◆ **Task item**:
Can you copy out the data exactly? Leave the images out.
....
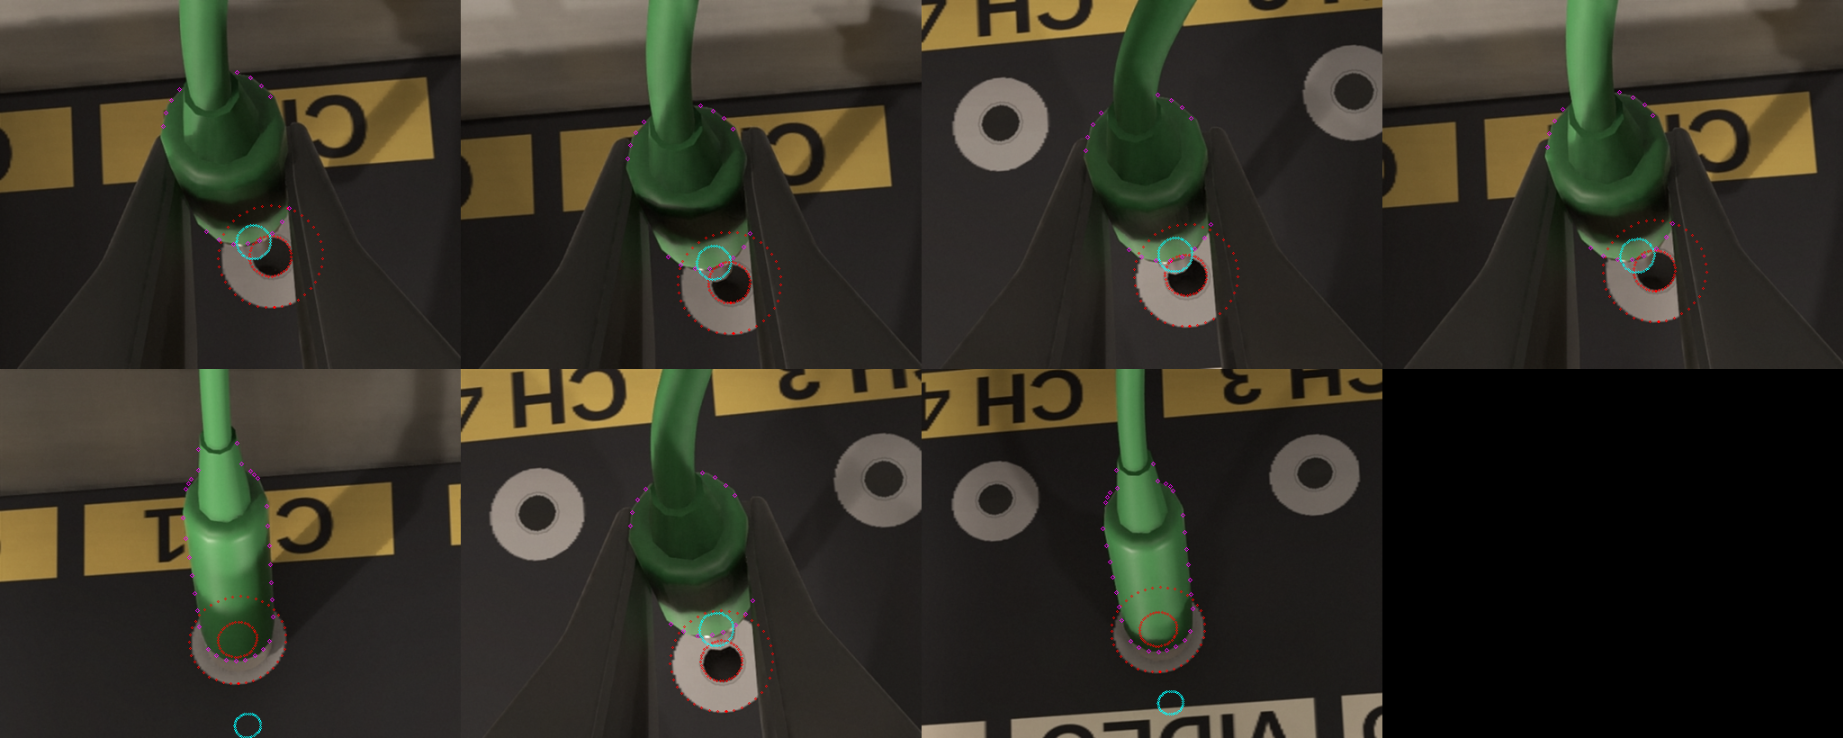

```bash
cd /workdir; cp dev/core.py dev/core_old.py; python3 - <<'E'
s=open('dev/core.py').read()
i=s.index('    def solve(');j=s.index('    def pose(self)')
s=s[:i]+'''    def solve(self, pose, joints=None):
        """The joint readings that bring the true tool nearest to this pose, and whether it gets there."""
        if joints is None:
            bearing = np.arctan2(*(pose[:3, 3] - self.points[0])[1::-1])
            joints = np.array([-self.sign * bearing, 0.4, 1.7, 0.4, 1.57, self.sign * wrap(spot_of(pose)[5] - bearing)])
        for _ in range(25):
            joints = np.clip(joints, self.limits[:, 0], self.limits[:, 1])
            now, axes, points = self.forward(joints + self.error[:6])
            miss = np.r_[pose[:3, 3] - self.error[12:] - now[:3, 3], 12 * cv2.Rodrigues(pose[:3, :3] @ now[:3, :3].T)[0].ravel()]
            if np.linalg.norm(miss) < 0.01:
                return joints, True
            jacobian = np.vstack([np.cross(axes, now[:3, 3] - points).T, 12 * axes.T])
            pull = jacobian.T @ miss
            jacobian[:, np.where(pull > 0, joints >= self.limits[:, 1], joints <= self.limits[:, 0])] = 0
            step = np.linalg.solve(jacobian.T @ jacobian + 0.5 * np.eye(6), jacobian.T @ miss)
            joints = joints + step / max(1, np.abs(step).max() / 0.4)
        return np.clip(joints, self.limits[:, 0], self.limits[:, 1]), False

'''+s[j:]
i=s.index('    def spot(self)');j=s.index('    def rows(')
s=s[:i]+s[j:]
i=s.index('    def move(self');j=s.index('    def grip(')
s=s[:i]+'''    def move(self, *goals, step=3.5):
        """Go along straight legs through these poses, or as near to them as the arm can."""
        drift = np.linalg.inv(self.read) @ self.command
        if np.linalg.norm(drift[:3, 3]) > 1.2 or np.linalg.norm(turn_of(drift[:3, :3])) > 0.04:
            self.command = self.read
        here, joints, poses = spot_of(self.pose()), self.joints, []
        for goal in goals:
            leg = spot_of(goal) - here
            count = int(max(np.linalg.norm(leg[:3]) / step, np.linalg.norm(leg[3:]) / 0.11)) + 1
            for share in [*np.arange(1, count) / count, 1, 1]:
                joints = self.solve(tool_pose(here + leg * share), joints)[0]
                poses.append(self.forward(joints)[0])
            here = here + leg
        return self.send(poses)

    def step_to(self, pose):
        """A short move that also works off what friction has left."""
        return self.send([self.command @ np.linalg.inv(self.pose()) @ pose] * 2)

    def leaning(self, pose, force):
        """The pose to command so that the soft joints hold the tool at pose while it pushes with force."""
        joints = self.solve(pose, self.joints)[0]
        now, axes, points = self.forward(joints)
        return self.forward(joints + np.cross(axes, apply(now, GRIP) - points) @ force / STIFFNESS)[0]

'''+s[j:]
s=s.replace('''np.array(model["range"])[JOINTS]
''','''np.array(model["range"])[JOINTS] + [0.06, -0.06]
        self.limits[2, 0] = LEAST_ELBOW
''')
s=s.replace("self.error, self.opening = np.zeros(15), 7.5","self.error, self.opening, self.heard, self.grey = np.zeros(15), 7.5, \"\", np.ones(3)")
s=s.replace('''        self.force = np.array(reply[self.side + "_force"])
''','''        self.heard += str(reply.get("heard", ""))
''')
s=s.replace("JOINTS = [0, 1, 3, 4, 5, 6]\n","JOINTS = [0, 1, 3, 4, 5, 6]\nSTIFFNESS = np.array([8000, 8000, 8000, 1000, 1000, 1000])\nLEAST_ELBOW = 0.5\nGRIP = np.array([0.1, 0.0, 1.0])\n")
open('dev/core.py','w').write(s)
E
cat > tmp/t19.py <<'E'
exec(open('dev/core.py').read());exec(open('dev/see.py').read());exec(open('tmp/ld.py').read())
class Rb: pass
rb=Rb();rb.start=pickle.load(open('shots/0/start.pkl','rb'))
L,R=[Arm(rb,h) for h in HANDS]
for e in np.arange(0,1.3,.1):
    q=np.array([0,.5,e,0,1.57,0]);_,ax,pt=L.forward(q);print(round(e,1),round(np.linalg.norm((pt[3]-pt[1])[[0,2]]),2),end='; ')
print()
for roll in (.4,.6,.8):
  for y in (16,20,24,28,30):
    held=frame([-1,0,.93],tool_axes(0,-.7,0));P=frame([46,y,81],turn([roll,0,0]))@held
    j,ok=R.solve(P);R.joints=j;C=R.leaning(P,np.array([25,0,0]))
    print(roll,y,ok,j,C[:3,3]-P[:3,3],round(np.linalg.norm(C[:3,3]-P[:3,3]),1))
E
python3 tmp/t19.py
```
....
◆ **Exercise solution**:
```bash
cd /workdir; cp dev/core.py dev/core_old.py; python3 - <<'E'
s=open('dev/core.py').read()
i=s.index('    def solve(');j=s.index('    def pose(self)')
s=s[:i]+'''    def solve(self, pose, joints=None):
        """The joint readings that bring the true tool nearest to this pose, and whether it gets there."""
        if joints is None:
            bearing = np.arctan2(*(pose[:3, 3] - self.points[0])[1::-1])
            joints = np.array([-self.sign * bearing, 0.4, 1.7, 0.4, 1.57, self.sign * wrap(spot_of(pose)[5] - bearing)])
        for _ in range(25):
            joints = np.clip(joints, self.limits[:, 0], self.limits[:, 1])
            now, axes, points = self.forward(joints + self.error[:6])
            miss = np.r_[pose[:3, 3] - self.error[12:] - now[:3, 3], 12 * cv2.Rodrigues(pose[:3, :3] @ now[:3, :3].T)[0].ravel()]
            if np.linalg.norm(miss) < 0.01:
                return joints, True
            jacobian = np.vstack([np.cross(axes, now[:3, 3] - points).T, 12 * axes.T])
            pull = jacobian.T @ miss
            jacobian[:, np.where(pull > 0, joints >= self.limits[:, 1], joints <= self.limits[:, 0])] = 0
            step = np.linalg.solve(jacobian.T @ jacobian + 0.5 * np.eye(6), jacobian.T @ miss)
            joints = joints + step / max(1, np.abs(step).max() / 0.4)
        return np.clip(joints, self.limits[:, 0], self.limits[:, 1]), False

'''+s[j:]
i=s.index('    def spot(self)');j=s.index('    def rows(')
s=s[:i]+s[j:]
i=s.index('    def move(self');j=s.index('    def grip(')
s=s[:i]+'''    def move(self, *goals, step=3.5):
        """Go along straight legs through these poses, or as near to them as the arm can."""
        drift = np.linalg.inv(self.read) @ self.command
        if np.linalg.norm(drift[:3, 3]) > 1.2 or np.linalg.norm(turn_of(drift[:3, :3])) > 0.04:
            self.command = self.read
        here, joints, poses = spot_of(self.pose()), self.joints, []
        for goal in goals:
            leg = spot_of(goal) - here
            count = int(max(np.linalg.norm(leg[:3]) / step, np.linalg.norm(leg[3:]) / 0.11)) + 1
            for share in [*np.arange(1, count) / count, 1, 1]:
                joints = self.solve(tool_pose(here + leg * share), joints)[0]
                poses.append(self.forward(joints)[0])
            here = here + leg
        return self.send(poses)

    def step_to(self, pose):
        """A short move that also works off what friction has left."""
        return self.send([self.command @ np.linalg.inv(self.pose()) @ pose] * 2)

    def leaning(self, pose, force):
        """The pose to command so that the soft joints hold the tool at pose while it pushes with force."""
        joints = self.solve(pose, self.joints)[0]
        now, axes, points = self.forward(joints)
        return self.forward(joints + np.cross(axes, apply(now, GRIP) - points) @ force / STIFFNESS)[0]

'''+s[j:]
s=s.replace('''np.array(model["range"])[JOINTS]
''','''np.array(model["range"])[JOINTS] + [0.06, -0.06]
        self.limits[2, 0] = LEAST_ELBOW
''')
s=s.replace("self.error, self.opening = np.zeros(15), 7.5","self.error, self.opening, self.heard, self.grey = np.zeros(15), 7.5, \"\", np.ones(3)")
s=s.replace('''        self.force = np.array(reply[self.side + "_force"])
''','''        self.heard += str(reply.get("heard", ""))
''')
s=s.replace("JOINTS = [0, 1, 3, 4, 5, 6]\n","JOINTS = [0, 1, 3, 4, 5, 6]\nSTIFFNESS = np.array([8000, 8000, 8000, 1000, 1000, 1000])\nLEAST_ELBOW = 0.5\nGRIP = np.array([0.1, 0.0, 1.0])\n")
open('dev/core.py','w').write(s)
E
cat > tmp/t19.py <<'E'
exec(open('dev/core.py').read());exec(open('dev/see.py').read());exec(open('tmp/ld.py').read())
class Rb: pass
rb=Rb();rb.start=pickle.load(open('shots/0/start.pkl','rb'))
L,R=[Arm(rb,h) for h in HANDS]
for e in np.arange(0,1.3,.1):
    q=np.array([0,.5,e,0,1.57,0]);_,ax,pt=L.forward(q);print(round(e,1),round(np.linalg.norm((pt[3]-pt[1])[[0,2]]),2),end='; ')
print()
for roll in (.4,.6,.8):
  for y in (16,20,24,28,30):
    held=frame([-1,0,.93],tool_axes(0,-.7,0));P=frame([46,y,81],turn([roll,0,0]))@held
    j,ok=R.solve(P);R.joints=j;C=R.leaning(P,np.array([25,0,0]))
    print(roll,y,ok,j,C[:3,3]-P[:3,3],round(np.linalg.norm(C[:3,3]-P[:3,3]),1))
E
python3 tmp/t19.py
```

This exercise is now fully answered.